Rainy afternoon in Paris, the smell of coffee and croissants and smooth jazz were occupying Anna’s senses. She is having her afternoon coffee as always in a nearby cafe. Newspapers are at her table and a little white dog named Kiwi is silent and yet full of energy, going around the table, finally settling itself on a chair beside it’s owner. It’s an early autumn and the cafe on the corner where a tree is standing wide and tall with its massive and strong branches and dark-green, and now wet from the rain, leaves, is filled with dark brown chairs and tables alike. The floor is in black and white diamonds and the wall is at the lower part wooden and white, above is plastered beige tapestry with slim and little orange and brown flowers. It looks quite vintage if I may add, and the pictures of many iconic musicians are hung up. Anna is sitting at the window, the entire wall is like a window. The rain started falling harder. Tables are set without any specific order around the cafe. In the middle of the window-wall the front door are standing tall, separating the left and the right part of it. The cafe is quite empty, there are only one or two occupied tables, besides the one where Anna’s sitting, in the darkness of it. Behind her, on the right wall the bar is set. From the bar deeper into the cafe the space is shrinking and the light coming from outside is much weaker. Anna has just eaten her cookie and is half way down with finishing her latte so she is taking the newspapers and is starting reading
“Kiwi, stand still please, steady! Good boy!” As she says that she gives him a treat and continues reading an article.

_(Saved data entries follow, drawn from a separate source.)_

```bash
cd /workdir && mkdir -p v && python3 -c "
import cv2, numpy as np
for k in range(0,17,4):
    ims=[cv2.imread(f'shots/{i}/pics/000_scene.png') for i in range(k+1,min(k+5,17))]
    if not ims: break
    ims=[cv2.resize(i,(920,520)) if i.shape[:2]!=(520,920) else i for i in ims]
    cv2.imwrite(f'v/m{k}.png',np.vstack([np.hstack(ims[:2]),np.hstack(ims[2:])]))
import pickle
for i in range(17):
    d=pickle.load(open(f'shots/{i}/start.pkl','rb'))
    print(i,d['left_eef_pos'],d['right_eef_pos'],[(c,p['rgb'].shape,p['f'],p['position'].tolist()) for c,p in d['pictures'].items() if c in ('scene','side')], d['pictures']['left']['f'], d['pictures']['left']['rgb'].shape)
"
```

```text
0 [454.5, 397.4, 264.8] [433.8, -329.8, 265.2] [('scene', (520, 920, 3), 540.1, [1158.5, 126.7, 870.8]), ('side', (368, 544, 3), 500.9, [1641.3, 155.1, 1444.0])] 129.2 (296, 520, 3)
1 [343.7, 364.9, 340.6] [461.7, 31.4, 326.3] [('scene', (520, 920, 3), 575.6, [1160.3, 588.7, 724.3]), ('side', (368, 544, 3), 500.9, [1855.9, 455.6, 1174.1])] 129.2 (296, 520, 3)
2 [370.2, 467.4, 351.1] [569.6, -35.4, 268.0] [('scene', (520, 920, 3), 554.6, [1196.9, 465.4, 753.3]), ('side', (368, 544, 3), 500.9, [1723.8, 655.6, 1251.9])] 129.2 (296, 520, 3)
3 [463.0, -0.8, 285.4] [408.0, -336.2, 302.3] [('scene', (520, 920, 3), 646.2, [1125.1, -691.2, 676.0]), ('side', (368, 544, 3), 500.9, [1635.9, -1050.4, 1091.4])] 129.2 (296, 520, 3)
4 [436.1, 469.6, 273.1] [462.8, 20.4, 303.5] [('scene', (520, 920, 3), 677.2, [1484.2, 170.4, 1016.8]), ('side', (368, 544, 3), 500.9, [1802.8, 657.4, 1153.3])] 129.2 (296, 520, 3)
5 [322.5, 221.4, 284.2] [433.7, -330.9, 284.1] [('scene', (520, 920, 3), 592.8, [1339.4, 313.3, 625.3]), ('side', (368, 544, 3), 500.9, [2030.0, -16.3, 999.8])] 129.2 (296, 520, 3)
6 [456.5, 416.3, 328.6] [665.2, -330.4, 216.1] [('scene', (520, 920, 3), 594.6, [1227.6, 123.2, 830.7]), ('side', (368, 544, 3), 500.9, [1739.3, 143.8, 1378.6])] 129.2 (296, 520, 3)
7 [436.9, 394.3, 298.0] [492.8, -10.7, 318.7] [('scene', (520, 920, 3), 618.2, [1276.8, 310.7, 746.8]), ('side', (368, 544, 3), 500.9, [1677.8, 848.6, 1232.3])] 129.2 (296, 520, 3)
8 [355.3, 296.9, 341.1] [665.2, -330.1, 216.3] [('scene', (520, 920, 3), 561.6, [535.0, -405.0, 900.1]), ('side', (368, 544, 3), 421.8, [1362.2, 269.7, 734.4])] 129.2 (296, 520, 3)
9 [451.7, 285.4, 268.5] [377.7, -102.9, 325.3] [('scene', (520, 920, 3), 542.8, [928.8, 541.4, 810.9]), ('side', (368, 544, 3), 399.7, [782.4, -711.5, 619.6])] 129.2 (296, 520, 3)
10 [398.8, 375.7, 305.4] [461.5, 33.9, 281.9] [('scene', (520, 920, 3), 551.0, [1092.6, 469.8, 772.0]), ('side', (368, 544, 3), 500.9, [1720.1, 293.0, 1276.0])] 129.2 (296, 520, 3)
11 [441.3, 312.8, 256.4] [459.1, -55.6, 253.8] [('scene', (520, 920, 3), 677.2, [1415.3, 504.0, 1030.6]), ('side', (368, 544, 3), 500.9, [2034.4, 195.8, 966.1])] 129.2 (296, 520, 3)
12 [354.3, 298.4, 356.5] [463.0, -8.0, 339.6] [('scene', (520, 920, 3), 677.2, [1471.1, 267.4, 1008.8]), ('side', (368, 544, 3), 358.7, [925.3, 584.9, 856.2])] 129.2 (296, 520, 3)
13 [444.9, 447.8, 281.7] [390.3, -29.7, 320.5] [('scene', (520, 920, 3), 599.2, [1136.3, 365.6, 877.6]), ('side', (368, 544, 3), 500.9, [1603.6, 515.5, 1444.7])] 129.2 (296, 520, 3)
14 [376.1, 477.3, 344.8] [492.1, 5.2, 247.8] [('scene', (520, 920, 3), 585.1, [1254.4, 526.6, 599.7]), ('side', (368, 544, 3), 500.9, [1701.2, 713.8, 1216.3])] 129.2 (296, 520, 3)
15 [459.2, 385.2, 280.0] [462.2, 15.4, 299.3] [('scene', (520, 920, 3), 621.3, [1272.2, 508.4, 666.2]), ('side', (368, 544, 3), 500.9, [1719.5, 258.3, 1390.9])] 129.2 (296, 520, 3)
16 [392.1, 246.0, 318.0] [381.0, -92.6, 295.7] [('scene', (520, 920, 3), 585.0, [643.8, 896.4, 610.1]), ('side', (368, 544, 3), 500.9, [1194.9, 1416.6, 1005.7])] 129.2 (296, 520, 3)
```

The little bell hung above the door has rung and a young and handsome man entered the cafe, looking quite confused. Anna looked up to see who entered the cafe on the tree-corner, even though she never does that. She would usually immediately look away but not this time. The young man stood his ground looking where would he like to sit the most, and when he glanced over Anna he couldn’t look away either. He started narrowing his eyes but kept coming back and looking at her, at the end he flashed a small and a very insecure smile and walked towards the counter to order his drink. Anna kept looking at him and smiled when he approached the bar. The man in shallow brown boots and jeans with a white short jacket and a black coat ordered machiato. His blonde hair coming to his chin and bangs tucked behind his left ear made him look like a young boy but his strong and tall features were telling that he is a young man in his mid twenties. When he took the coffee he again glanced over Anna with the same insecure half-smile and she returned with a sincere one. He then sat at a few tables away, across the counter and beside her, where the daylight still isn’t fading. He was listening to the jazz and the strong rain, his coat was quite wet and so was his hair, the big, dark umbrella didn’t help much, and he was looking at Anna reading the newspapers and the window. She would glance over him time to time just to find his eyes glued to her more frequently than to the street with the uncontrollable half smirk, while she would shyly smile every time, hiding a bit behind the papers, her eyes slowly shifting to the all so small letters on the way too big paper. They were both enjoying the sensation of the coffee, Paris and rain. They both didn’t notice how fast the time was passing. Anna called out for the waiter and gave him a tip. The boy and her gathered their things and got outside at the same time. They looked at each other again with small smirks and tried walking their ways but bumped into each other because they were blocking each other’s ways
“Oh I’m so sorry”
“I am going that way..”
“Yeah, I’m going that one…” they said and laughed a bit. They both walked their ways, she was going to the market and he who knows where. The rain hasn’t stopped or eased either.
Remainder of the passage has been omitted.